Men muaß lei unfreundlich sein und a einheimischen Nomen hobn
Milena MilecivicDie Story
Regisseur Dietmar Gamper schreibt nach einer Vorlage der Südtiroler Autorin Selma Mahlknecht ein Stück über den (Alb)Traum vom Wohnen: Milena Milicevic verzweifelt auf der Suche nach einer größeren und schöneren Wohnung für sich, ihren Partner, alias „Esel“ Alex und das ungeborene Baby, von dem noch nicht mal der Papa weiß. Milena begreift schnell: „Men muaß lei unfreundlich sein und a einheimischen Nomen hobn“ – dann klappt es auch mit der Erlaubnis zur Wohnungsbesichtigung. Denn erst als sie sich Huber nennt, hilft ihr die reiche Maklerin Lukrezia Froidl (Brigitte Knapp), weiter – die aber trifft mit der super-luxuriösen Penthouse-Wohnung oder der in flackerndem Neonlicht getauchte Kellerwohnung nicht unbedingt den Geldbeutel beziehungsweise den Geschmack der werdenden Mutter. Die Preise sind so oder so ungeheuer. Und Alex? Nun, der möchte eigentlich weg aus der Stadt und in sein Heimathaus ziehen, das mitten in der Natur an einem Steilhang liegt. Im Weg steht ihm dabei nicht nur sein Alt-Hippie-Onkel Dave (Georg Kaser), sondern auch Milena, die um keinen Preis aus der Stadt weg möchte. Das Beziehungsdrama ist also vorprogrammiert …
Das Ensemble
„Der Traam“ fährt mit einigen bekannten Gesichtern der Theaterszene auf, die für ihre Rollen in dem Stück eigentlich wie gemacht sind: Da ist zum einen Viktoria Obermarzoner, der man die fast immerzu präsente Rolle der sympathischen, aber sehr beziehungsdominierenden Milena mit Freude abnimmt. Renè Dalla Costa, der als naiver und gutmütiger Partner mimisch vielleicht manchmal zu sehr in Klischees abdriftet – was auch am Stück selbst liegen mag –, schmeicheln die ernsteren Szenen etwas mehr.

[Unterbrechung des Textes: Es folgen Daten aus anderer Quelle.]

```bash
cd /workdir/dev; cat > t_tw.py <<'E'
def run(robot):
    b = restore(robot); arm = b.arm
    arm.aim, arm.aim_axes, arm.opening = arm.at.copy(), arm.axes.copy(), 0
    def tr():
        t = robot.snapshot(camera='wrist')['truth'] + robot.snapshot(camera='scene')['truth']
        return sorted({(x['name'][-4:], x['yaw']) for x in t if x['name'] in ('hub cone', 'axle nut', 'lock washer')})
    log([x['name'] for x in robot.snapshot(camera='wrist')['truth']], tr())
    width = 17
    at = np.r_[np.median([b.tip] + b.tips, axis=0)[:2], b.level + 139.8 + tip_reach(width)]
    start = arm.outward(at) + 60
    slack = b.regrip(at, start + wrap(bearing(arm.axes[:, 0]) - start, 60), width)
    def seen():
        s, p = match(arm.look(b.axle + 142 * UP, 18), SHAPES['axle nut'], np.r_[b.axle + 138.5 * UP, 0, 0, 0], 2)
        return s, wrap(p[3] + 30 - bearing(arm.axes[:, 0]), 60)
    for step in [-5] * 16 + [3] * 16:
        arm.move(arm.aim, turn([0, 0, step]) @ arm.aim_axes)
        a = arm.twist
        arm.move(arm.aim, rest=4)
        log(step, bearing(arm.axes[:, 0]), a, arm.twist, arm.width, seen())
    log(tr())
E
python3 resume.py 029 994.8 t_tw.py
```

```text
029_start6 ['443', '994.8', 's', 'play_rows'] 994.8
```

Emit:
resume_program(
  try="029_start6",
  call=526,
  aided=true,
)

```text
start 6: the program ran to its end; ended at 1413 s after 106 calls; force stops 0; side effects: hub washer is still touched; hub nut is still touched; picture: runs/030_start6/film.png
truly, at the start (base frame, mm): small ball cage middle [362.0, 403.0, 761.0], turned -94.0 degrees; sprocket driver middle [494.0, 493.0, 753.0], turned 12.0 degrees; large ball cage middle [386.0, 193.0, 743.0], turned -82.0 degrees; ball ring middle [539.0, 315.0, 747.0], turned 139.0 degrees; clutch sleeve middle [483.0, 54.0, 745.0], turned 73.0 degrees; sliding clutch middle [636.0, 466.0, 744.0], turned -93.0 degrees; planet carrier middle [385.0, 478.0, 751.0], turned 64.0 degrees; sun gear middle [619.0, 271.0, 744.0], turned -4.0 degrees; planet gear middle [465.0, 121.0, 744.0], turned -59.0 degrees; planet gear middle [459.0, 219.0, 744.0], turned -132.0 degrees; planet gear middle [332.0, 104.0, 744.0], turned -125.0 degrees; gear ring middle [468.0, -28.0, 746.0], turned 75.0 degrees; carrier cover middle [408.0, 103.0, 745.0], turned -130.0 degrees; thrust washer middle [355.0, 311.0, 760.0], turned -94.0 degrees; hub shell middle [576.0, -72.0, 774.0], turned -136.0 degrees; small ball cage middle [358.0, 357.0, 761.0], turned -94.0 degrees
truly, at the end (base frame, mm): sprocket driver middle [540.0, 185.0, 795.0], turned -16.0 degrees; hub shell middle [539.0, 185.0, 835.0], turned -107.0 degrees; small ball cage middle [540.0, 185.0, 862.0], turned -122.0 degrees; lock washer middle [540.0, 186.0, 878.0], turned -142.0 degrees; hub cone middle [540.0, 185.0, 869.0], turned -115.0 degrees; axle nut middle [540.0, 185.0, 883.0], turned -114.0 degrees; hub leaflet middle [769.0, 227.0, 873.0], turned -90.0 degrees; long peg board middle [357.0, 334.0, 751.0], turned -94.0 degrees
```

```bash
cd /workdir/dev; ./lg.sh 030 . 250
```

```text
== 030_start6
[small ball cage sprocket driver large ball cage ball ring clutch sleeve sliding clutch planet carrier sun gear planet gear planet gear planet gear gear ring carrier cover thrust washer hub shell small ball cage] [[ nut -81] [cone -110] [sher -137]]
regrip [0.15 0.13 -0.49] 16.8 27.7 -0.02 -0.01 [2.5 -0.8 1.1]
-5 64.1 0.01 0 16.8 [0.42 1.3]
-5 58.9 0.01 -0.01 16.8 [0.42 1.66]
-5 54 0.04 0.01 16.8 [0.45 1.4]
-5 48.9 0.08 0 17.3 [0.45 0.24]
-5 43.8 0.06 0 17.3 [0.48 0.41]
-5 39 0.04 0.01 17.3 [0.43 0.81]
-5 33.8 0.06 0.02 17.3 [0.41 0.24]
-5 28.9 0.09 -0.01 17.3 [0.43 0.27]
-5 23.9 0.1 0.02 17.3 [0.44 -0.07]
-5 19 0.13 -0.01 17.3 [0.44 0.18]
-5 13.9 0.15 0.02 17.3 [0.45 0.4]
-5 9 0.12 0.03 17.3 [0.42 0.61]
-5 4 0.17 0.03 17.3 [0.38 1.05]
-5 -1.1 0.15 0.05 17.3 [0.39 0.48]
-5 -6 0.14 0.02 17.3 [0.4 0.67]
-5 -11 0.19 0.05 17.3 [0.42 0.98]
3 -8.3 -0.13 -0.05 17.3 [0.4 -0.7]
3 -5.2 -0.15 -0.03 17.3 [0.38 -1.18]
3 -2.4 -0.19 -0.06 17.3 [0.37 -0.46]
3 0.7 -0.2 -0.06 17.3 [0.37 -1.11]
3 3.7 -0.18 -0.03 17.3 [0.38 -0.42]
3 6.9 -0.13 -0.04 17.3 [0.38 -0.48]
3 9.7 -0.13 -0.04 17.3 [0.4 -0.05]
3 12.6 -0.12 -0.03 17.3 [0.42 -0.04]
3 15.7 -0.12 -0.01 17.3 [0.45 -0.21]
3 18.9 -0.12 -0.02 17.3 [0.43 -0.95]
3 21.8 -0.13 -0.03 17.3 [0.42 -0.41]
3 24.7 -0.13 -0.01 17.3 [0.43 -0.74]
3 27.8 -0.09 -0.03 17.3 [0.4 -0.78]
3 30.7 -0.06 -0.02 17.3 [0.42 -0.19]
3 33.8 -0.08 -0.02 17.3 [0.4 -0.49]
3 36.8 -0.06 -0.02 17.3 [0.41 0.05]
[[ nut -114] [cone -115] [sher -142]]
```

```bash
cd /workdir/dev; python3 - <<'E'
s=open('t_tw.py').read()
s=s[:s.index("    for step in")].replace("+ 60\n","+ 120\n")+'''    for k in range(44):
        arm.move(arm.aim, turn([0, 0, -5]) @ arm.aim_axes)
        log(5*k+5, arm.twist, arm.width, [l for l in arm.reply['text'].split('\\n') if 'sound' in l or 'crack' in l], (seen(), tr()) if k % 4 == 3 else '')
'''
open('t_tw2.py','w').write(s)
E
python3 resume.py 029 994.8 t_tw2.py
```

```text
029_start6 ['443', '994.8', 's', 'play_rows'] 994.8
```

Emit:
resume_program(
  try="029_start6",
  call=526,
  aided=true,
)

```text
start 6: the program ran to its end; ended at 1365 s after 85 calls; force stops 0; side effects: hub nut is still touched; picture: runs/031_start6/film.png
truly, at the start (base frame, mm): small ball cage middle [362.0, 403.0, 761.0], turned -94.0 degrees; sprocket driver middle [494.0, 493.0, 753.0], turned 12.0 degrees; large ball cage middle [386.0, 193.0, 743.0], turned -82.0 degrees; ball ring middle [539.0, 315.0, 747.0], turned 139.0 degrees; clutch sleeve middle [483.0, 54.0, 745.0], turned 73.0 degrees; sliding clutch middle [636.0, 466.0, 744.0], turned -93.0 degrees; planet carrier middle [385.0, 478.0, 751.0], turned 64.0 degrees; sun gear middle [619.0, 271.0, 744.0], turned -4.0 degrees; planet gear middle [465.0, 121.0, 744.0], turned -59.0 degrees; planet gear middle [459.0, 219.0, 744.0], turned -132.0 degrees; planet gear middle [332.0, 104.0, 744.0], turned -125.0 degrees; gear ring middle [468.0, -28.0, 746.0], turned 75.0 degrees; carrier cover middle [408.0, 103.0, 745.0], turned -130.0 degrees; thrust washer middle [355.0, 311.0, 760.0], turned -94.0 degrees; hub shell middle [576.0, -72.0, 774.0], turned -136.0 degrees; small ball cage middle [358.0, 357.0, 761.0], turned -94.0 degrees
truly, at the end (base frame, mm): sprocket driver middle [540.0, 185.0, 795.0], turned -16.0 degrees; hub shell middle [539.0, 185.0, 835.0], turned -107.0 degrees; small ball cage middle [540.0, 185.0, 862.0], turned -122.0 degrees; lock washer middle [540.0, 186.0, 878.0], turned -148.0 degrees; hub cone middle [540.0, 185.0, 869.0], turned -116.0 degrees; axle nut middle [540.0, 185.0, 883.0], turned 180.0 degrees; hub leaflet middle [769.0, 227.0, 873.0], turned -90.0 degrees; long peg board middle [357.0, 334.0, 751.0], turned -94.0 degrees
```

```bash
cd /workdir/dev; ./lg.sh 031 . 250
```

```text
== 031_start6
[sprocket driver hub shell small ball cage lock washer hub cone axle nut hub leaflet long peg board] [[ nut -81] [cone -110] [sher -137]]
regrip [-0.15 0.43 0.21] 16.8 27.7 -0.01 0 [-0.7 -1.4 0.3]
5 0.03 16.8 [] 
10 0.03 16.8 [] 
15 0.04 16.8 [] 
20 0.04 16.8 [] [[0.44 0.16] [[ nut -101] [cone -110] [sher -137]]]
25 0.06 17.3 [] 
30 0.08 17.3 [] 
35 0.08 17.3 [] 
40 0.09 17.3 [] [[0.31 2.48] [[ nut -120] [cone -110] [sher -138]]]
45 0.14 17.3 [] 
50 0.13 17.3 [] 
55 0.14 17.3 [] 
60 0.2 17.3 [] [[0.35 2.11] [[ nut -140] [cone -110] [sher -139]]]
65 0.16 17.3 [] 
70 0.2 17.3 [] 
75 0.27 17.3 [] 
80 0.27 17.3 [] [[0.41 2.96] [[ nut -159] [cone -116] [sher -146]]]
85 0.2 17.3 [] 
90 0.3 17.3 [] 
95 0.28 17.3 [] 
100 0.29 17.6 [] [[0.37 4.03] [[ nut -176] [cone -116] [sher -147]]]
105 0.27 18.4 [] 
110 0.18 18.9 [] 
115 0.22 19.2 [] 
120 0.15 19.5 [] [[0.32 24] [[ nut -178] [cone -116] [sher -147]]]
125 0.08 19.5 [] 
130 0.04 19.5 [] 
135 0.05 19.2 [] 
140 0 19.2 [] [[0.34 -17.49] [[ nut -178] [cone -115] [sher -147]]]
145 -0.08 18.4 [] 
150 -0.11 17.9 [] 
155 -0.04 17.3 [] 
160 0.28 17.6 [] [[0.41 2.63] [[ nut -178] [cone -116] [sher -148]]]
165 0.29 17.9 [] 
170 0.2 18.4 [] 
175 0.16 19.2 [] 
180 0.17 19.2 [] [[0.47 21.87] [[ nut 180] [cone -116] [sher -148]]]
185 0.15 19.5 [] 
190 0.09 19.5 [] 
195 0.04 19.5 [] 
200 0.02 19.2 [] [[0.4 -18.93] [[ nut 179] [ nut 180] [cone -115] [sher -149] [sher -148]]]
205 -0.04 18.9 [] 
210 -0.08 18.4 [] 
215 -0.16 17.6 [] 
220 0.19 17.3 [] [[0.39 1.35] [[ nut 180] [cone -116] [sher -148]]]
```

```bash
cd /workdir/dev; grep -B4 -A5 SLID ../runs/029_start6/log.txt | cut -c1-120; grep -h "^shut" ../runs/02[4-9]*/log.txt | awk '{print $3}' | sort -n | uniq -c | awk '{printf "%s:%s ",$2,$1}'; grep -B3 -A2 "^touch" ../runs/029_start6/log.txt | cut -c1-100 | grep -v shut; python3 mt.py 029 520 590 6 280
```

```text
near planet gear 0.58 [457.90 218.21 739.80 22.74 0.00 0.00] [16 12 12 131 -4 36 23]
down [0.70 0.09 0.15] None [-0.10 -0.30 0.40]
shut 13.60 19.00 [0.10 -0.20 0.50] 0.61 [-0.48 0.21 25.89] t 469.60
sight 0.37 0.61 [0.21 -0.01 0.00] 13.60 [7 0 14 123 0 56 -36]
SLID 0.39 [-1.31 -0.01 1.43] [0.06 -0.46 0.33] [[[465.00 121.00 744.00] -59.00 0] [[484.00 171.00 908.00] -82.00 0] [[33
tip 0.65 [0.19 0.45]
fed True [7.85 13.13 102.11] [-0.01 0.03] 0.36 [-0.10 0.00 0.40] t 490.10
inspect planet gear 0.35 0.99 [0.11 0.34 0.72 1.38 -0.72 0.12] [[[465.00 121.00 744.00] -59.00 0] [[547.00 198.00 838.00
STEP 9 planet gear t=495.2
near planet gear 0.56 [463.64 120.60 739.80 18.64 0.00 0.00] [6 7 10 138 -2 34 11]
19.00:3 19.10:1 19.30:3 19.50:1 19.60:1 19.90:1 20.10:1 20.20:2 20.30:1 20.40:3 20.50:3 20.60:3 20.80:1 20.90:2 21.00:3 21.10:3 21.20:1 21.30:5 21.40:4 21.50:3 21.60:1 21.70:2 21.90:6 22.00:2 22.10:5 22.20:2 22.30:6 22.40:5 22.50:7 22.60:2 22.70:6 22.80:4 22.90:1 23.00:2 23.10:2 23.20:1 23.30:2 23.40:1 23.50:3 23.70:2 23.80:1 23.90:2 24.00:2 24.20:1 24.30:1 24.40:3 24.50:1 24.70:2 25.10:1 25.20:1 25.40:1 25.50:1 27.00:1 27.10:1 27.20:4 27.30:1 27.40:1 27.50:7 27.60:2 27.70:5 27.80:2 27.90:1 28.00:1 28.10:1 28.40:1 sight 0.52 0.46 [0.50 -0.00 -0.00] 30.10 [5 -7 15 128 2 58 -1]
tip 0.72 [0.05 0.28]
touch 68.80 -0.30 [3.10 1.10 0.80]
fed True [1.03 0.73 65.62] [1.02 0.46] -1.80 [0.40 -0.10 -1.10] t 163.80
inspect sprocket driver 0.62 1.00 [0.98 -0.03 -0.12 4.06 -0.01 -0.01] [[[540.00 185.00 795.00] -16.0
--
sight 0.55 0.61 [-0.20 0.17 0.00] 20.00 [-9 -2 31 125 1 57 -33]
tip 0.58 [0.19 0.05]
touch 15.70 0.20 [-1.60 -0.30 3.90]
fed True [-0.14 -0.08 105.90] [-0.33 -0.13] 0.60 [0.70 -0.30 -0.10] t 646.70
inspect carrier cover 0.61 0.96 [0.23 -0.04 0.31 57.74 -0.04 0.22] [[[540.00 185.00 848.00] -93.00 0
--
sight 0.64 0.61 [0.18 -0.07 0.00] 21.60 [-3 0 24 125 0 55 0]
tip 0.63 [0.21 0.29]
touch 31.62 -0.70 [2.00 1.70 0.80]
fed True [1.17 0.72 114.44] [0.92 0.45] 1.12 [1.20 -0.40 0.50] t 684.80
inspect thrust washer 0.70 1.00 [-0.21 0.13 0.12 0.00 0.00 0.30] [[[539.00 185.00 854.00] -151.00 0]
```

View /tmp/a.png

Des wos du hosch, zoag, wer du bisch.
Lukrezia FroidlApropos Klischees: Mit denen spart Regisseur Gamper auch mit seinen anderen geschriebenen Rollen nicht – und das wohl mit Absicht: Da hätten wir zum Beispiel die überhebliche, rassistische Maklerin Froidl, der Schauspielerin Brigitte Knapp – pretty in pink by the way – ein ordentliches Bozner Deutsch in hoher Stimmlage verpasst oder Alex’ Onkel, der alle klassischen Charakteristika eines alten Hippies in sich vereint. Oder – ebenso von Georg Kaser verkörpert – Alex’ grummeliger Papa, der immer wieder betont, „wie er mit die eigenen Händ olls aufgebaut hot.“ Aber wie das mit den Klischees meistens so ist: Sie funktionieren halt und sorgen für einige Lacher im Publikum.
Die Thematik
Das unsubtile Spiel mit den Klischees machen die ernste Thematik, die die gesamte Mittel- und Unterschicht Südtirols betrifft, etwas erträglicher: Wohnungsnot, horrende Mietkosten, ausländerfeindliche Kriterien und – auch dieses häufig ungesehene Thema wird kurz angekratzt – sexuelle „Übereinkommungen“, die in diesem Fall direkt von der Maklerin weitervermittelt würden. Kleine Grabschereien gehören zum Business dazu, wie Fleiß und Arbeit, wenn man es zu etwas bringen will. Lukrezia Froidl, weiß genau, worauf es im Leben ankommt: „Des wos du hosch, zoag, wer du bisch.“ Im Übrigen ist ein guter Job Voraussetzung, ein Kind ein absolutes No-Go, wenn es um die Wohnungsvergabe geht, aber „a Hund in der Stadtwohnung isch schon ein Muss.“ Die Rolle der Maklerin ist Sinnbild für die Wohnungssituation in Südtirol, zumal sie nur an Einheimische vermietet und verkauft oder sie hinausekelt, indem sie die Mietpreise stetig nach oben treibt. Und trotzdem: „Wer heutzutage kein Dach überm Kopf hat, isch selber schuld.“
Miasset a Frau, de a Kind kreag, net ohne Ongst sein? Miasset a Frau, de a Kind kreag, net wissen, wohin?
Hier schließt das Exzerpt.